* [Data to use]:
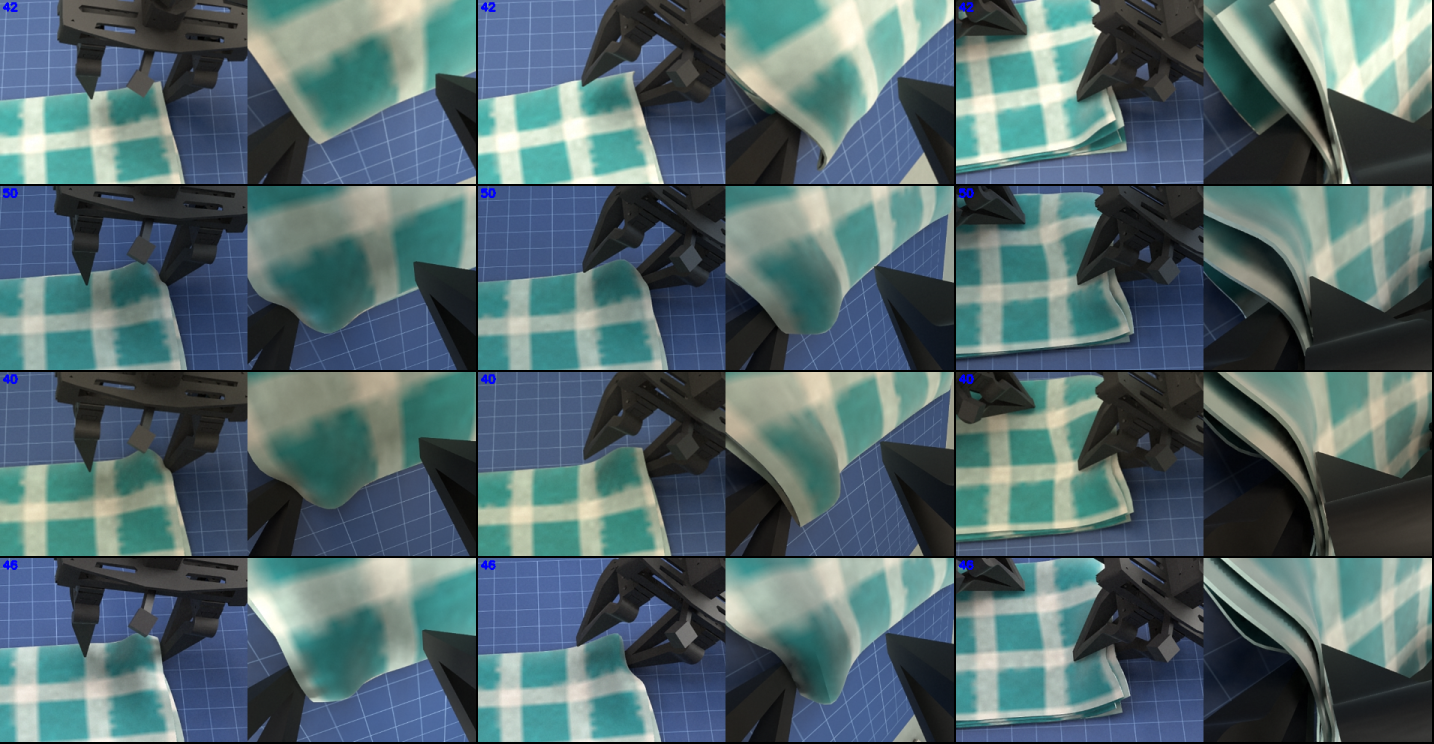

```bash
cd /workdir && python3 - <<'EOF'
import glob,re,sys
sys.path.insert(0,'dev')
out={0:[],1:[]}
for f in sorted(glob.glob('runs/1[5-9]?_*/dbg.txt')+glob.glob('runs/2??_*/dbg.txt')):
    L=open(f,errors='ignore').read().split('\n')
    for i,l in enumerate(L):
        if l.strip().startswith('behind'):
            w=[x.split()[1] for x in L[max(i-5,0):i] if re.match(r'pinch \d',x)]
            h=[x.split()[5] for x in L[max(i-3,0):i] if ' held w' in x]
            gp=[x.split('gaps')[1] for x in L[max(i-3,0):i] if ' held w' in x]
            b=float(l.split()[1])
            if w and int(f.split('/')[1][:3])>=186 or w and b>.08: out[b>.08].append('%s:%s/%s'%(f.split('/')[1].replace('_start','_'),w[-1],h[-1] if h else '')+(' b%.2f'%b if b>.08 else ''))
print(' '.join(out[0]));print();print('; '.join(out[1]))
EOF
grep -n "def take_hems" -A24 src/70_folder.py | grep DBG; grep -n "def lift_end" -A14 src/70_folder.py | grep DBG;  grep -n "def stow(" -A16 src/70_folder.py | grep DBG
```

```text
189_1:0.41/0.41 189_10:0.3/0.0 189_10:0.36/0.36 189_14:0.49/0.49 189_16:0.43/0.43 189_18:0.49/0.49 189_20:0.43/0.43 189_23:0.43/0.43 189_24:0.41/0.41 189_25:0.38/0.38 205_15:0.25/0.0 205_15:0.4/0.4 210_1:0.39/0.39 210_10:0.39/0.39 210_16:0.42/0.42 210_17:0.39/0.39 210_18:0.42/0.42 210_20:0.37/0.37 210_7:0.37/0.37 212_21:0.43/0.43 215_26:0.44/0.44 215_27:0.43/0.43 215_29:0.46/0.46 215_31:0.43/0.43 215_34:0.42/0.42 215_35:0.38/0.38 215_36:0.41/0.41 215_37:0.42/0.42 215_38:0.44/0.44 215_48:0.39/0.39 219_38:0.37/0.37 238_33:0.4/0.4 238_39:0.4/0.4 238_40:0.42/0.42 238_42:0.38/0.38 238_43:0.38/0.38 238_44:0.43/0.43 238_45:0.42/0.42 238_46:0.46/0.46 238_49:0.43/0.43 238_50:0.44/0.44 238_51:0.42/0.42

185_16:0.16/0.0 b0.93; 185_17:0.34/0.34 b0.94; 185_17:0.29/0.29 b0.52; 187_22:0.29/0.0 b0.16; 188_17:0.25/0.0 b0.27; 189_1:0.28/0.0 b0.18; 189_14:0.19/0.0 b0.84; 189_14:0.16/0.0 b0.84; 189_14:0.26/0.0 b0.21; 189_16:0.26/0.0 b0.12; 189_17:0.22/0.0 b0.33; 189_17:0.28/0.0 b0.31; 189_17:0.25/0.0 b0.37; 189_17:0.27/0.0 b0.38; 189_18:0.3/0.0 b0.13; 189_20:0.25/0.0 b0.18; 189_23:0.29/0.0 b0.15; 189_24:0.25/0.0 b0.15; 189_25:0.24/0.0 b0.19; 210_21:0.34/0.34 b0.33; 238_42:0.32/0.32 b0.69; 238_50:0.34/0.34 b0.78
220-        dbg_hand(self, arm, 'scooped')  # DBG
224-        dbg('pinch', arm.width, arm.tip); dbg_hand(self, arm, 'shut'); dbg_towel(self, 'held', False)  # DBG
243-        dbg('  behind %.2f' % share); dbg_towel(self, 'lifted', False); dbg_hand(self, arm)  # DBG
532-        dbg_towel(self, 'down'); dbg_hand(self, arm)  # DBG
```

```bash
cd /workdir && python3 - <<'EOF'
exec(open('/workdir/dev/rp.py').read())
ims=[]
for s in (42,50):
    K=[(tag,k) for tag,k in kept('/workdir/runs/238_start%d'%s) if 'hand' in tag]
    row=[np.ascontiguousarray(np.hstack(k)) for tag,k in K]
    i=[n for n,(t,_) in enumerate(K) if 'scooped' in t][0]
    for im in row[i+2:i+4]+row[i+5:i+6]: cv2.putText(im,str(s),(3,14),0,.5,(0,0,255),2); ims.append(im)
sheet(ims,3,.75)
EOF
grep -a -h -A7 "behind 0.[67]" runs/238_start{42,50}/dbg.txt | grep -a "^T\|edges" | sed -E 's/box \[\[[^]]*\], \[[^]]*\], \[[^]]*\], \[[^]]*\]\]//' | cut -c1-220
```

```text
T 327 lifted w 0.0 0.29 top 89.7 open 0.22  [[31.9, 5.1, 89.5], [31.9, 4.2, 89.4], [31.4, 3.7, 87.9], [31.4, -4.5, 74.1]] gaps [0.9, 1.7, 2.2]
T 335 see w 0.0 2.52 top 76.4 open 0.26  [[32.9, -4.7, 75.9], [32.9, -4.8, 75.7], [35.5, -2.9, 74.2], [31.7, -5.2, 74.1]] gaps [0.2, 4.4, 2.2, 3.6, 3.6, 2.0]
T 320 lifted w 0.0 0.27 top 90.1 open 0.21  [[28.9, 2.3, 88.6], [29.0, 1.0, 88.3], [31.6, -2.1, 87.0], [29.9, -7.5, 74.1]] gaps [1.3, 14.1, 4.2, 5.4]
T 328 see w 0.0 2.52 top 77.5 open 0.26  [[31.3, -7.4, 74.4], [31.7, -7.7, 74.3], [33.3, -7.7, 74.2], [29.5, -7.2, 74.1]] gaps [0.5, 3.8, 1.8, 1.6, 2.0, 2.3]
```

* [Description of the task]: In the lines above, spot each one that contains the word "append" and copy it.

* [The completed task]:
            if w and int(f.split('/')[1][:3])>=186 or w and b>.08: out[b>.08].append('%s:%s/%s'%(f.split('/')[1].replace('_start','_'),w[-1],h[-1] if h else '')+(' b%.2f'%b if b>.08 else ''))
    for im in row[i+2:i+4]+row[i+5:i+6]: cv2.putText(im,str(s),(3,14),0,.5,(0,0,255),2); ims.append(im)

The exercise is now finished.